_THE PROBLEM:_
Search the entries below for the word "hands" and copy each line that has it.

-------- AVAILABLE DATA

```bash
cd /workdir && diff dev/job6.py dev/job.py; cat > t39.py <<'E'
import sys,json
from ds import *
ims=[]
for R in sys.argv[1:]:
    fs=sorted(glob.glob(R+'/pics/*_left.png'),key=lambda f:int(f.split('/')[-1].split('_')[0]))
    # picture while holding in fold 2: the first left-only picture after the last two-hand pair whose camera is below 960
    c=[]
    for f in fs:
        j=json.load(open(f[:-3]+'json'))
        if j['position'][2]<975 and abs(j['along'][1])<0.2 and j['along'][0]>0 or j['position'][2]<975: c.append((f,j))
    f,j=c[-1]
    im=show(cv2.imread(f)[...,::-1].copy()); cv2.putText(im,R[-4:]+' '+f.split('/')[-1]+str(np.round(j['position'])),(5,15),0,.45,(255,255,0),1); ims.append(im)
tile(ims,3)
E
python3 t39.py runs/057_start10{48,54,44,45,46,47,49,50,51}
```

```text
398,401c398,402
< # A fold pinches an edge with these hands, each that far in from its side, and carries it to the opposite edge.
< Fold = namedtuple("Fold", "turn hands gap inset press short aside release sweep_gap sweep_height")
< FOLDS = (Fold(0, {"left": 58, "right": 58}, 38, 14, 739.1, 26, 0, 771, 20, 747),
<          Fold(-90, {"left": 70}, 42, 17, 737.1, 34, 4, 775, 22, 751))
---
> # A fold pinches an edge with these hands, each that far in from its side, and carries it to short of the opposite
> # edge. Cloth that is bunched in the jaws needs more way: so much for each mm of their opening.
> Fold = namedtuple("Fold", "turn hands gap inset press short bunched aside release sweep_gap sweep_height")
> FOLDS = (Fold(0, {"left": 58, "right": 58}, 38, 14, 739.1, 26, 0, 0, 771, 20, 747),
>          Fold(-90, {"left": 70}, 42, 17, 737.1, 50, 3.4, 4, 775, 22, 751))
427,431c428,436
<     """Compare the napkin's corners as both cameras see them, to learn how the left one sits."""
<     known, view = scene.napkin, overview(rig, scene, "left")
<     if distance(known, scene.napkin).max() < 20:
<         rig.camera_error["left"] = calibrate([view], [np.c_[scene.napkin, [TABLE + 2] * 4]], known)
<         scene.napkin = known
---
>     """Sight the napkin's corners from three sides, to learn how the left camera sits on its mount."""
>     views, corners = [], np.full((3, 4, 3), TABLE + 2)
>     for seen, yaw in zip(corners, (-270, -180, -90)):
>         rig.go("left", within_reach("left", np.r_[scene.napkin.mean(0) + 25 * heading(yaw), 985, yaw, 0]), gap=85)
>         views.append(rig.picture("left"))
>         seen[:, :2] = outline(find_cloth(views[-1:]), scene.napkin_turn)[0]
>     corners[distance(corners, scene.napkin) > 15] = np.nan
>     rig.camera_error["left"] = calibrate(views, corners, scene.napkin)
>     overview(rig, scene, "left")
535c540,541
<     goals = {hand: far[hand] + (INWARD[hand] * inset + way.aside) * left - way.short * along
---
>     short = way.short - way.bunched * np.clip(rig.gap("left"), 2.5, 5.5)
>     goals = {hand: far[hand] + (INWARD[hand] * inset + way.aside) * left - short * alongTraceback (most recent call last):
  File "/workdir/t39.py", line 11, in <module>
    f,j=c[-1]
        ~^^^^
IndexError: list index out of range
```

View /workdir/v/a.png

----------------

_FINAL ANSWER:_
< # A fold pinches an edge with these hands, each that far in from its side, and carries it to the opposite edge.
< Fold = namedtuple("Fold", "turn hands gap inset press short aside release sweep_gap sweep_height")
> # A fold pinches an edge with these hands, each that far in from its side, and carries it to short of the opposite
> Fold = namedtuple("Fold", "turn hands gap inset press short bunched aside release sweep_gap sweep_height")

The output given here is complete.